One of the threads that can be drawn from the Bringing Them Home report is the interplay of race and gender in personal experience.

The legacy of the Aborigines Protection Board -- intersectionality of race and gender

Australian governments (colonial, federal and state) have struggled with ways of dealing with indigenous populations since European institutions were imposed in

Australia. Policies included periods of massacre and genocide,[4] segregation,5 assimilation,[6] integration[7] and self-determination[8].

Two factors provide a crucial backdrop against which to view these policies:

Colonisation

Aboriginal people in Australia were colonised in a pattern similar to other indigenous peoples.[9] Characteristics of this colonisation process are theft of traditional lands, and attempts to Christianise and Europeanise indigenous communities. This had a devastating impact on the way of life of indigenous populations. Aboriginal culture was viewed with distaste; its institutions and legal systems were ignored. Aboriginal people were excluded from the emerging dominant culture and left in a vulnerable socio-economic position, usually without access to mainstream services, such as health and education.

The effect of the Aborigines Protection Board

In 1909 the New South Wales government passed the Aborigines Protection Act. Each state in Australia had an equivalent statute. The Act provided for the establishment of the Aborigines Protection Board.

During the period when the main government policy was segregation and Aboriginal people were confined to missions, the Board had power to make regulations that controlled the everyday life of indigenous people. The Board decided where Aboriginal people lived, when and where they worked, even what they ate.

In 1919, the powers of the Board were amended so that the Board had the power to remove children from Aboriginal families and place them in the care of the state. There did not have to be any neglect of the child (proven or otherwise) before the powers of the Board could be exercised. The power of removal was used as a tool for the implementation of a policy that the government called "assimilation". The policy of taking children away and attempting to resocialise them into white families and communities was a form of cultural genocide.

Children removed by the Board could be either adopted into a white family (especially those with fairer skin), sent to a "home"[10] or sent out to work. The racial aspect of the policy was highlighted by the way that the colour of a child's skin determined how the state would determine that child's future:

Although the power to remove children remained until 1969, legacies remain. Aboriginal communities are riddled with problems of suicide, mental problems, substance abuse, family breakdown, and cycles of poverty, all of which can often be traced back to removal policies of the Aborigines Protection Board.
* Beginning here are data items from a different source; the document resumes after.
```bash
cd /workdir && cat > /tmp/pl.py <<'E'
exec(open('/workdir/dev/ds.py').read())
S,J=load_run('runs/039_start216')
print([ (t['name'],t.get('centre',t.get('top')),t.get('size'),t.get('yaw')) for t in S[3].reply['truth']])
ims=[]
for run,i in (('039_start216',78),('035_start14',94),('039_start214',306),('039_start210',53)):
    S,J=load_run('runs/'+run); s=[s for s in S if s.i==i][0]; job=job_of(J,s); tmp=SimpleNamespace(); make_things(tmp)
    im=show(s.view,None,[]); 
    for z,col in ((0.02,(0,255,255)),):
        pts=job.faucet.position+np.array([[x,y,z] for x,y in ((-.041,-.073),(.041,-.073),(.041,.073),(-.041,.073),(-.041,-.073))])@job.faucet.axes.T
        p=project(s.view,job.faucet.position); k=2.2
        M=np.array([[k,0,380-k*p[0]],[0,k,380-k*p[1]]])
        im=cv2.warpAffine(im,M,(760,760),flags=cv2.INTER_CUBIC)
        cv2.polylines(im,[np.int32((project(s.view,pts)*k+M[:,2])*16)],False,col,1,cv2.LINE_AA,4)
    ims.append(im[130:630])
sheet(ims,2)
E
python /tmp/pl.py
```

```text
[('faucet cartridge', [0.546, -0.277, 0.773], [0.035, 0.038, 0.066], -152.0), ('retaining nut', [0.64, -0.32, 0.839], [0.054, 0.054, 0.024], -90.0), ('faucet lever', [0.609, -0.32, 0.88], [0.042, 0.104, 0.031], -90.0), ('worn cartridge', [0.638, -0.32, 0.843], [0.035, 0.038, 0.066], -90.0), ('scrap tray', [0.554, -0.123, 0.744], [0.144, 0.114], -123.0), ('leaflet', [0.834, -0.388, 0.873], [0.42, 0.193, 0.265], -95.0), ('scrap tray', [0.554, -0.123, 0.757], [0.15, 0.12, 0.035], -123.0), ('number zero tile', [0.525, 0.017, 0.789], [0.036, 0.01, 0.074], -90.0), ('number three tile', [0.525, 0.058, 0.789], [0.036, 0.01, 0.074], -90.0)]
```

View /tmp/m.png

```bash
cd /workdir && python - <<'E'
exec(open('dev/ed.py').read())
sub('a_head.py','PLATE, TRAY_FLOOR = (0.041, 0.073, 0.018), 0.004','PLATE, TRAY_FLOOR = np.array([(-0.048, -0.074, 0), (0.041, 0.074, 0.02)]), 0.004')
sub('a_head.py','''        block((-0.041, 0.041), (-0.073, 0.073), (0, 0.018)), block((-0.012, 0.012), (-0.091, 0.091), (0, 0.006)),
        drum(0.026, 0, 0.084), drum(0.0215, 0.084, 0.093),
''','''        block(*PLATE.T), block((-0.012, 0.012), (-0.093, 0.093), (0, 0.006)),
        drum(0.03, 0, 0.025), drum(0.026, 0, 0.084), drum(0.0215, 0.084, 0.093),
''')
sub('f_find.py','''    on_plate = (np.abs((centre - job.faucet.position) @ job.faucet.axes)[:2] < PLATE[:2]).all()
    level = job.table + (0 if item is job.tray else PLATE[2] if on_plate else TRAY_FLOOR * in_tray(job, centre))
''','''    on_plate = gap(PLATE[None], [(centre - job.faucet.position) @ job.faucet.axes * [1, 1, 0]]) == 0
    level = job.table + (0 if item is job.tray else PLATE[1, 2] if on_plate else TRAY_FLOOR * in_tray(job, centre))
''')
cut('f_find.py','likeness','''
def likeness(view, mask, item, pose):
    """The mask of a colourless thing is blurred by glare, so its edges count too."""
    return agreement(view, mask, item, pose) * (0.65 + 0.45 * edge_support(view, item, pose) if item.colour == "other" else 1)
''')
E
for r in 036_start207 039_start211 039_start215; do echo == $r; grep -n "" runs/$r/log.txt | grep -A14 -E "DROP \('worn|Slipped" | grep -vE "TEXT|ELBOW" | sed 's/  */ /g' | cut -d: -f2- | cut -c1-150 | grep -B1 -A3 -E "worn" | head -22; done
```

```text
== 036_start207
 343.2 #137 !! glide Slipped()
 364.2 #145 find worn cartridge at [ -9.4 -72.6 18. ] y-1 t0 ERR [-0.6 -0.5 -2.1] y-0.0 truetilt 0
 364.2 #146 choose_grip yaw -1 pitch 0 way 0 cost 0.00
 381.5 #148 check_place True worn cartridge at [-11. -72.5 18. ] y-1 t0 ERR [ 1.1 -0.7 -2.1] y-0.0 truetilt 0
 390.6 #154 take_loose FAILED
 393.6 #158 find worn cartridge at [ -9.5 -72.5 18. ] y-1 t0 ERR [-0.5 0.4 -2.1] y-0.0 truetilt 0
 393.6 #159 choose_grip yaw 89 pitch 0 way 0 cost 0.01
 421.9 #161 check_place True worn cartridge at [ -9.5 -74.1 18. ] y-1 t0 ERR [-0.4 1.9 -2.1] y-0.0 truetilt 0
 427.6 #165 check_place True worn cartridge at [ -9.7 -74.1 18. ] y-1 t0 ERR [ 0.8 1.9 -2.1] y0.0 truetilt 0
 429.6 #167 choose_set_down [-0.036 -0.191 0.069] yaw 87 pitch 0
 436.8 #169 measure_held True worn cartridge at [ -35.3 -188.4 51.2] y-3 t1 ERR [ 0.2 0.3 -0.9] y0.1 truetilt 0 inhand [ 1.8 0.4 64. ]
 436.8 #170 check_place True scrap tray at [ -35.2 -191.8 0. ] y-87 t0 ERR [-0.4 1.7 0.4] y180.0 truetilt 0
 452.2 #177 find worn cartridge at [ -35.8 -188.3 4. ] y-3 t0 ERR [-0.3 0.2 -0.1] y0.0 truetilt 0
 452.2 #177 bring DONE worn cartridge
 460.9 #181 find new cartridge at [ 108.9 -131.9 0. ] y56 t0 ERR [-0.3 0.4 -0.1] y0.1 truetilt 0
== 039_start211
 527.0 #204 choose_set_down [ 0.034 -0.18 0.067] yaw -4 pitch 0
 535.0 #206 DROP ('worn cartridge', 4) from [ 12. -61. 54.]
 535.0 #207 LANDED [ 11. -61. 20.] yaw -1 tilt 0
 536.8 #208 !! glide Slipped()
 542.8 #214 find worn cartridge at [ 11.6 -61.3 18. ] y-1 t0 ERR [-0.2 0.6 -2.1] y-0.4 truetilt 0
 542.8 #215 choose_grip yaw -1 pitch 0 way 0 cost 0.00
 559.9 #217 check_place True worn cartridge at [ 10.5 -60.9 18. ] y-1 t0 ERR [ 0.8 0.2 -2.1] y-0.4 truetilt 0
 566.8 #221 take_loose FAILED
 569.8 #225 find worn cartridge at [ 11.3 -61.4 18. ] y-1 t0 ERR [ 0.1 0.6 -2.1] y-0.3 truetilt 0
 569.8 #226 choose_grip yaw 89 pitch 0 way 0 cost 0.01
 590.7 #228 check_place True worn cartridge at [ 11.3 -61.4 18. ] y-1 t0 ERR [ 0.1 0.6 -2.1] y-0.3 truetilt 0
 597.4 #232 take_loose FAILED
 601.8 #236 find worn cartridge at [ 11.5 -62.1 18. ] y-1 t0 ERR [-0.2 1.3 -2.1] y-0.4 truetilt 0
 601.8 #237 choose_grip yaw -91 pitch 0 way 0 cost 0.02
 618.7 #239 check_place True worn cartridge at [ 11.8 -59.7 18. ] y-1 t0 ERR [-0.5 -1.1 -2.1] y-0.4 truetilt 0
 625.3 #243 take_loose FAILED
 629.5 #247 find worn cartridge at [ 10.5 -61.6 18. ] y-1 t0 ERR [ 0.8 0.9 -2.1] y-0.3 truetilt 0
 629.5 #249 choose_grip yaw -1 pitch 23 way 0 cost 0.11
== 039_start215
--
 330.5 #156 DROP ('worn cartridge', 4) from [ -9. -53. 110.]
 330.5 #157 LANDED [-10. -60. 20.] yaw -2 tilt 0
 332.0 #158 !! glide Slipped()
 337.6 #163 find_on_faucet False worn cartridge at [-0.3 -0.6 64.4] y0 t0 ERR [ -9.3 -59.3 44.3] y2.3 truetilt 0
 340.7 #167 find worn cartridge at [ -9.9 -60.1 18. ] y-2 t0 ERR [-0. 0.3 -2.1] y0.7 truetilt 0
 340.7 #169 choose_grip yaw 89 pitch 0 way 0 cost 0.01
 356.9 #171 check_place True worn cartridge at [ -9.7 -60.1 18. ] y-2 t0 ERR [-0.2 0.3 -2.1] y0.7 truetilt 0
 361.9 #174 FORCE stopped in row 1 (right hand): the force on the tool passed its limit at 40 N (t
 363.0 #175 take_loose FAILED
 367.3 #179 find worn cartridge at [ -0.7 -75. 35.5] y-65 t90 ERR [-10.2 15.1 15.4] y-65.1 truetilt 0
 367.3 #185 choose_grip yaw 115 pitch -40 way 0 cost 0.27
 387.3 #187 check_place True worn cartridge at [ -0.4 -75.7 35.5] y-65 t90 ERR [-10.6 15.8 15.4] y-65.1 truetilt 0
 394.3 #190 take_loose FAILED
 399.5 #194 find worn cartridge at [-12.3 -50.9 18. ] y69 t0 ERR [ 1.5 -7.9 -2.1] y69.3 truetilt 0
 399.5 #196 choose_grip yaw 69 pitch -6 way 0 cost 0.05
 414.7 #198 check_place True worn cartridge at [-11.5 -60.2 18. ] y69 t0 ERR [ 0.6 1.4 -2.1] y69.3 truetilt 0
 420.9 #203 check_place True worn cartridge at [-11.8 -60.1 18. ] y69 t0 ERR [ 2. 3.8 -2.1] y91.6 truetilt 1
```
Testament speaks louder than statistics. The power of oral history was evident in the evidence given to the HREOC for the Bringing Them Home report. Here are just two examples cited in the Commission's Community Guide that speak more than figures:

... I wanted to be a nurse, only to be told that I was nothing but an immoral black lubra, and I was only fit to work on cattle and sheep properties. ... They put us in the police ute and said they were taking us to Broome. They put the mums in there as well. But when we'd gone about ten miles they stopped, and threw the mothers out of the car. We jumped on our mothers' backs, crying, trying not to be left behind. But the policeman pulled us off and threw us back in the car. They pushed the mothers away and drove off, while our mothers were chasing the car, running and crying after us. We were screaming in the back of that car.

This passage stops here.